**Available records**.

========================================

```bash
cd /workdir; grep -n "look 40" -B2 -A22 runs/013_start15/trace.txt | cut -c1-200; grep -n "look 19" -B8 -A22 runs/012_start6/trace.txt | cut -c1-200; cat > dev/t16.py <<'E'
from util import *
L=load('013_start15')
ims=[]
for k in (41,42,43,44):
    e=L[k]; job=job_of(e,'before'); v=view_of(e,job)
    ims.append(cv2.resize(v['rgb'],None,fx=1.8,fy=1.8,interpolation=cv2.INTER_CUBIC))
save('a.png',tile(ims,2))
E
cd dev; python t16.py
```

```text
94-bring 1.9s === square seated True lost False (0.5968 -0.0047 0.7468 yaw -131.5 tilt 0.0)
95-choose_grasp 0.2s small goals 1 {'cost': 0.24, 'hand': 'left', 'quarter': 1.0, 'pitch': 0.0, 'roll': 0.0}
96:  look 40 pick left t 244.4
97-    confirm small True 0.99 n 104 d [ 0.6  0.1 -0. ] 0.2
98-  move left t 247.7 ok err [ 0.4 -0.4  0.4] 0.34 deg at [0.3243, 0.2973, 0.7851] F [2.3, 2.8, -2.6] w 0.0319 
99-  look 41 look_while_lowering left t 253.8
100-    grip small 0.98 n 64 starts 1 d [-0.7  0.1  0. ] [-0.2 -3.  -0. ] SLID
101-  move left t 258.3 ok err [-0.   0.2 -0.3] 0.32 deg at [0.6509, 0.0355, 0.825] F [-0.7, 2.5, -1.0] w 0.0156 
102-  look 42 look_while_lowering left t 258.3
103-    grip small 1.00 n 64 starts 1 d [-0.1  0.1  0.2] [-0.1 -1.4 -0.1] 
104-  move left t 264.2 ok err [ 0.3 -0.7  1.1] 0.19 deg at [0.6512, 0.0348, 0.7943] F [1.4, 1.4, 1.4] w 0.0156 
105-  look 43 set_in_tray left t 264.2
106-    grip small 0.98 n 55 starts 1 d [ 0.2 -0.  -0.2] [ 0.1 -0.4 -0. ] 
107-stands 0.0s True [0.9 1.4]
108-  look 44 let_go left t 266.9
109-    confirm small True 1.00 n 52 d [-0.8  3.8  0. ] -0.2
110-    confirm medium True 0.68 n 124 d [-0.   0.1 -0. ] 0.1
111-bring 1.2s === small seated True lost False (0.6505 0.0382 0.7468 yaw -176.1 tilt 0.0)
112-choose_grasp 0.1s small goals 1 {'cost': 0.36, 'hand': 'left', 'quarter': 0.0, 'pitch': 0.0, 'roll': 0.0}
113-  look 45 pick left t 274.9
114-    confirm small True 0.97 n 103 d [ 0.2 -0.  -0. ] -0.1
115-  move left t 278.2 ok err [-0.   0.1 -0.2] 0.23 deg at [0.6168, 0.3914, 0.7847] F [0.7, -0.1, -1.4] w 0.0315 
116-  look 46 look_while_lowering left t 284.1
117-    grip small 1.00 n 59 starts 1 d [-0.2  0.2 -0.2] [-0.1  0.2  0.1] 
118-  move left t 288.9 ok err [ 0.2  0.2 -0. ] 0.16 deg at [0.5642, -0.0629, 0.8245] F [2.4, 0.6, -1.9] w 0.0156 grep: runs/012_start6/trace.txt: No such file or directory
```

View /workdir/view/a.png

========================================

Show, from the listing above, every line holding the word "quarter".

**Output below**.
95-choose_grasp 0.2s small goals 1 {'cost': 0.24, 'hand': 'left', 'quarter': 1.0, 'pitch': 0.0, 'roll': 0.0}
112-choose_grasp 0.1s small goals 1 {'cost': 0.36, 'hand': 'left', 'quarter': 0.0, 'pitch': 0.0, 'roll': 0.0}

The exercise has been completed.